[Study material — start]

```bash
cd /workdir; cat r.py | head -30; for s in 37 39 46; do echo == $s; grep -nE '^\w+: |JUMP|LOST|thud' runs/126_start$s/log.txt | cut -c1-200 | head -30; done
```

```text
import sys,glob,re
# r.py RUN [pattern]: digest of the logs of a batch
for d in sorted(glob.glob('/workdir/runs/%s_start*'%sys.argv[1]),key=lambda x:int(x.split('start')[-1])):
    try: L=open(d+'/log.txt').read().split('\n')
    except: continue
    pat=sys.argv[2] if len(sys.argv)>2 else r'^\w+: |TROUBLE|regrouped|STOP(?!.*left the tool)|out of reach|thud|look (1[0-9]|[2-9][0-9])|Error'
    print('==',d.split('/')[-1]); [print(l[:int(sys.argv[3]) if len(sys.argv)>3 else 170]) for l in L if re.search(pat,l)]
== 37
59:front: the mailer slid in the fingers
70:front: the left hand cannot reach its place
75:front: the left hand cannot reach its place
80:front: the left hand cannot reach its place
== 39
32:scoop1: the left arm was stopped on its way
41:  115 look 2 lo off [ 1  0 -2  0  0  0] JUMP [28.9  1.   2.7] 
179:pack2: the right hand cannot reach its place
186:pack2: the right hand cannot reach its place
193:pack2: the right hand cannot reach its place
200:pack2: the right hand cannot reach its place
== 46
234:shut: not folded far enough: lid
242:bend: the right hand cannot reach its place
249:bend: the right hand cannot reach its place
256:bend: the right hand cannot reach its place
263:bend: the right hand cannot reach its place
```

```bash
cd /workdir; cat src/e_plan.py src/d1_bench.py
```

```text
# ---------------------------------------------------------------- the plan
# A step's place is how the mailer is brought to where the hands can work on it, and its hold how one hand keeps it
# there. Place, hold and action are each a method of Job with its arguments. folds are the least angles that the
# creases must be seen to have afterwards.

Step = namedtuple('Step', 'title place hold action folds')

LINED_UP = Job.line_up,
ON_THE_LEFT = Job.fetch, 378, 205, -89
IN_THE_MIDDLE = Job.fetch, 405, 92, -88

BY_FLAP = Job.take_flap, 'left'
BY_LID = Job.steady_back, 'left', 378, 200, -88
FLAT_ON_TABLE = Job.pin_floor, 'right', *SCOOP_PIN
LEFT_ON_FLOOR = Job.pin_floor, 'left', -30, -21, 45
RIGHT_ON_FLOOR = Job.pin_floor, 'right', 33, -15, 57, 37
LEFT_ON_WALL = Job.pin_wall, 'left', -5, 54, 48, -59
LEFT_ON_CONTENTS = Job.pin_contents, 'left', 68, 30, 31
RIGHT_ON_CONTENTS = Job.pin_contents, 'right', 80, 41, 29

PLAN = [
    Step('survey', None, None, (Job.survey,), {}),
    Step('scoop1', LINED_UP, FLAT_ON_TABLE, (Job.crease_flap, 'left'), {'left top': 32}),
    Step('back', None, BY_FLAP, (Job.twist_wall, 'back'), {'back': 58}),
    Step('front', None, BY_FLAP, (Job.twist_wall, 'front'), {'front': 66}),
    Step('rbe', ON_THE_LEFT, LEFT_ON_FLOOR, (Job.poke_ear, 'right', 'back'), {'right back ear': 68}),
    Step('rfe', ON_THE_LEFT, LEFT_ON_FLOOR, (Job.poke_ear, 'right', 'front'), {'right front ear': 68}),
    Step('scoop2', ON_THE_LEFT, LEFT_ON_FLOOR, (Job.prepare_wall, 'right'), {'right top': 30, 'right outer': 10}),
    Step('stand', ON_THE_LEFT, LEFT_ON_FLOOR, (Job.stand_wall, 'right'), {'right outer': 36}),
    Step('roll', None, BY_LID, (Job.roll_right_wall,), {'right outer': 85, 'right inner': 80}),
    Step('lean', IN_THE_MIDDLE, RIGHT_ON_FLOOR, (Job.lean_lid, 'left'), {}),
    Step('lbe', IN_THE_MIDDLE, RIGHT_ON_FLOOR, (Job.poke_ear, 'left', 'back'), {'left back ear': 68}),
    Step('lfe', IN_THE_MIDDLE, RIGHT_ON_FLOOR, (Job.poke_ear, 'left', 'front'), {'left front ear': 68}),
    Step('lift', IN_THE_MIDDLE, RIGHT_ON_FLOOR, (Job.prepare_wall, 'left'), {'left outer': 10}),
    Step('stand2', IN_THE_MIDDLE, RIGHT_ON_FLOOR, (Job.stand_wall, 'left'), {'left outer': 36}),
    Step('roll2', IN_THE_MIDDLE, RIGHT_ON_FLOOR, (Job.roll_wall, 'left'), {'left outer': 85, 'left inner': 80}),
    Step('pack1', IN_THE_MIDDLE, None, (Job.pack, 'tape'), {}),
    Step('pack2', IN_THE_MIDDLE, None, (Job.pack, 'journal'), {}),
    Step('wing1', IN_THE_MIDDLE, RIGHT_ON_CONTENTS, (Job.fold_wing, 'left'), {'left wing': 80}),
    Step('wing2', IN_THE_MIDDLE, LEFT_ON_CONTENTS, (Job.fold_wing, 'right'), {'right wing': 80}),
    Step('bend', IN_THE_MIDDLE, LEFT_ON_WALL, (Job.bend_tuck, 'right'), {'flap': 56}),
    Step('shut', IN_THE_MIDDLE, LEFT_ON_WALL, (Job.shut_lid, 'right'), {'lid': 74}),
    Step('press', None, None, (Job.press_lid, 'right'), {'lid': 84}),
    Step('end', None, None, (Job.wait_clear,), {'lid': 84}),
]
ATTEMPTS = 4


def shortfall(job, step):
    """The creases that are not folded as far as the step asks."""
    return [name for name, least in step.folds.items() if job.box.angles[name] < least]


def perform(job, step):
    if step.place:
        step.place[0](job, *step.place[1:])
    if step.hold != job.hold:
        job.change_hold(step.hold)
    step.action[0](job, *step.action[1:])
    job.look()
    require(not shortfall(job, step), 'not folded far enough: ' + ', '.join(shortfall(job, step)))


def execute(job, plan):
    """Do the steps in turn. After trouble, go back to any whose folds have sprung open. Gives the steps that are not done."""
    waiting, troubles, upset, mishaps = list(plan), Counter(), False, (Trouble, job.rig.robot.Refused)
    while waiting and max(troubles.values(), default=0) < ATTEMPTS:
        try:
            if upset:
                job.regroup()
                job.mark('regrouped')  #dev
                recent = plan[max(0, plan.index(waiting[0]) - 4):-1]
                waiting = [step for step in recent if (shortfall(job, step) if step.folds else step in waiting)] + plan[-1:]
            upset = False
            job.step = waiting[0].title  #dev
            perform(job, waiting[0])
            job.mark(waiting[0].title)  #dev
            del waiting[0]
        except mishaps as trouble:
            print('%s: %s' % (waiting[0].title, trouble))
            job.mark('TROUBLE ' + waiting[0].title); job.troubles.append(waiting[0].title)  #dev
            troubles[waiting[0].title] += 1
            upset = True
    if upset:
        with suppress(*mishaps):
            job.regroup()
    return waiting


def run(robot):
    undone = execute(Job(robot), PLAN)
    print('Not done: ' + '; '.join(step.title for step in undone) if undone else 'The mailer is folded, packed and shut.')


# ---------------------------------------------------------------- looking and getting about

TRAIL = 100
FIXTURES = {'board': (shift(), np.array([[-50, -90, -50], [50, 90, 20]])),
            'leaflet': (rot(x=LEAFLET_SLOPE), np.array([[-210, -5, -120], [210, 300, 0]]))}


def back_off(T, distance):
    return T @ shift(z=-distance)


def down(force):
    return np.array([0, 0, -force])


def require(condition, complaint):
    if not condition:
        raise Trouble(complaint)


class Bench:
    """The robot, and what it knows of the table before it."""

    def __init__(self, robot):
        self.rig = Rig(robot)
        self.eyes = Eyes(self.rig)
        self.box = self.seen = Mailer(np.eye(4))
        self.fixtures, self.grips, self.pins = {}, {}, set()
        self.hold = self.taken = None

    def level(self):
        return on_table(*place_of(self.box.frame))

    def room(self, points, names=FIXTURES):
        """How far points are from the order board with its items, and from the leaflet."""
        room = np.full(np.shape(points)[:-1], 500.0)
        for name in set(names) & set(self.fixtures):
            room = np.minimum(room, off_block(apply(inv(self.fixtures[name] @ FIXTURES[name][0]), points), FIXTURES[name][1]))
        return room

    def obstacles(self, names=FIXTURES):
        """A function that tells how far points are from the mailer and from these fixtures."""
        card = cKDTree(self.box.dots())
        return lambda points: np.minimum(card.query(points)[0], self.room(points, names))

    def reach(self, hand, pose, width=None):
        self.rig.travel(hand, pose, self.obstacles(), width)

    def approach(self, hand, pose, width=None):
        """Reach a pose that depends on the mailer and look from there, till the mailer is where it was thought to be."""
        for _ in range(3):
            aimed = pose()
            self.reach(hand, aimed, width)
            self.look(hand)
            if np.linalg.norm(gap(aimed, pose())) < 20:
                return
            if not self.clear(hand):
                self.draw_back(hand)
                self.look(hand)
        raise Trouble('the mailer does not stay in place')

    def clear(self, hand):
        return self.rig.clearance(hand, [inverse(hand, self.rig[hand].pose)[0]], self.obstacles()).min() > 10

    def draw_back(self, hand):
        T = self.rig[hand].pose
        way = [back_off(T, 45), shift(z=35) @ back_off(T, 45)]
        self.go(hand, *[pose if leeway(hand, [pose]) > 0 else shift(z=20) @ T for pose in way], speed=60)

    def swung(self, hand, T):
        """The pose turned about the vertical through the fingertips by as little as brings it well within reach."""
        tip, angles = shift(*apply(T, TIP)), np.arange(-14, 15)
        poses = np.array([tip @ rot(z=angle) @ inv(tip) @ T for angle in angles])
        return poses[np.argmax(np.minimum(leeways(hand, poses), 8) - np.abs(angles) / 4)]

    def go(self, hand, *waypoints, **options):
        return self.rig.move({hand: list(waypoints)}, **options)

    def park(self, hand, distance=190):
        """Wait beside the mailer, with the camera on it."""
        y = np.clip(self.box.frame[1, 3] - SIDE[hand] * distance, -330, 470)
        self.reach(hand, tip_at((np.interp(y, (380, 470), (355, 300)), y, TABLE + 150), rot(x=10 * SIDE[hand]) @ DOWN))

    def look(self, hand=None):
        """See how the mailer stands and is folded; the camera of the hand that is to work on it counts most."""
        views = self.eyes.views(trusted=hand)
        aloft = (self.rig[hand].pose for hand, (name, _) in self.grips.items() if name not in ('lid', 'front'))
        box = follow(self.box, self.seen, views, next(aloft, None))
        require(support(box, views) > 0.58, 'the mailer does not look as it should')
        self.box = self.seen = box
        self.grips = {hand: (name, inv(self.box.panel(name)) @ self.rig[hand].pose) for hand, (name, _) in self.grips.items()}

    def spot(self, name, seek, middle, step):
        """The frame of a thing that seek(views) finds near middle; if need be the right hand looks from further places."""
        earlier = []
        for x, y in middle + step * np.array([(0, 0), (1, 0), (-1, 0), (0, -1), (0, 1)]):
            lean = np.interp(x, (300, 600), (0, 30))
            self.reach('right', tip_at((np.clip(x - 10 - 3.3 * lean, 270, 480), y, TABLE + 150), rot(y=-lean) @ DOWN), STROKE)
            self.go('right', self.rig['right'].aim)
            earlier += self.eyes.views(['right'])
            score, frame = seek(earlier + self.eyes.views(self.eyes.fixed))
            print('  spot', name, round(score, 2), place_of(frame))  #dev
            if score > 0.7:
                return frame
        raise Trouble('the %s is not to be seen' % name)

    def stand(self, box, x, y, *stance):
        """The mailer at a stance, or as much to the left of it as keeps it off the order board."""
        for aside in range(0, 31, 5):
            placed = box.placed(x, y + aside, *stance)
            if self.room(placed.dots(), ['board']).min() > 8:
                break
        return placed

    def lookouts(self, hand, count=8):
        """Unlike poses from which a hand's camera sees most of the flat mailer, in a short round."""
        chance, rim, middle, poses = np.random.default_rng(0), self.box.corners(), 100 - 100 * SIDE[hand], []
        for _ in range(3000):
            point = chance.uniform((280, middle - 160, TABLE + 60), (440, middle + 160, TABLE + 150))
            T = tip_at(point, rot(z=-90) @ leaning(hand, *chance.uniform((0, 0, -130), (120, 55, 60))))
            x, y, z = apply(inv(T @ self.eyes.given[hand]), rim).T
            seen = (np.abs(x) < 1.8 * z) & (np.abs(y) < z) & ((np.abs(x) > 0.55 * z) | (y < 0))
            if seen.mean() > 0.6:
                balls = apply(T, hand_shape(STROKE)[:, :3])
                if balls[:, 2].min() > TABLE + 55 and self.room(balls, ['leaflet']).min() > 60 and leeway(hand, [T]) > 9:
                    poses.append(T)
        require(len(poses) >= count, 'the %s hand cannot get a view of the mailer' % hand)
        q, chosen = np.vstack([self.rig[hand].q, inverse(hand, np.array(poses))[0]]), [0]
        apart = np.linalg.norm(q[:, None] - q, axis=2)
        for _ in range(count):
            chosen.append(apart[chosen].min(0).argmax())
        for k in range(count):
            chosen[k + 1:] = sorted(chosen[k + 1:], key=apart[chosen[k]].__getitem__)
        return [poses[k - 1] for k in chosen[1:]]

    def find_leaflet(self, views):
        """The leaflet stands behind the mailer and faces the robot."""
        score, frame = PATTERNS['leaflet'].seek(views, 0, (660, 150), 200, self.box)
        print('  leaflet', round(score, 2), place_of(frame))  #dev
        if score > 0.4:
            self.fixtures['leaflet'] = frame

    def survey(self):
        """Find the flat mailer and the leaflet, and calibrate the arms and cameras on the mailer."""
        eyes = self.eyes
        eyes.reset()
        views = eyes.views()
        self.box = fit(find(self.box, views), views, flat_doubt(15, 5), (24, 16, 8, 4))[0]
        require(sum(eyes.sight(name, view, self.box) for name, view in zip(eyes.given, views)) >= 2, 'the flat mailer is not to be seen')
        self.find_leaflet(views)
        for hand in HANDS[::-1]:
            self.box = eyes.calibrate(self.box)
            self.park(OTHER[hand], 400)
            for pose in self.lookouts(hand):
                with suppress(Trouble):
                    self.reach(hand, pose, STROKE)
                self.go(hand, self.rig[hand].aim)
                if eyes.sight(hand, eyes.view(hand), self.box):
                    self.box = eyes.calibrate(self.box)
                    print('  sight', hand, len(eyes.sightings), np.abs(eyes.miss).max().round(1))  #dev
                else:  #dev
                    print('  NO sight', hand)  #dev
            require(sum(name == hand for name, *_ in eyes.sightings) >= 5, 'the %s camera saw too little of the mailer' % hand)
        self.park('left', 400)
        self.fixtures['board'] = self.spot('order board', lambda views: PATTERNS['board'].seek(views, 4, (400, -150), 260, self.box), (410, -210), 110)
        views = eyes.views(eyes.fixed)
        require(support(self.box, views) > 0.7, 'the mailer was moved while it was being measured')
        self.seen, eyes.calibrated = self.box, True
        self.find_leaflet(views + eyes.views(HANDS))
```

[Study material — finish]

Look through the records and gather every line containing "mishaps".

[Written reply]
    waiting, troubles, upset, mishaps = list(plan), Counter(), False, (Trouble, job.rig.robot.Refused)
        except mishaps as trouble:
        with suppress(*mishaps):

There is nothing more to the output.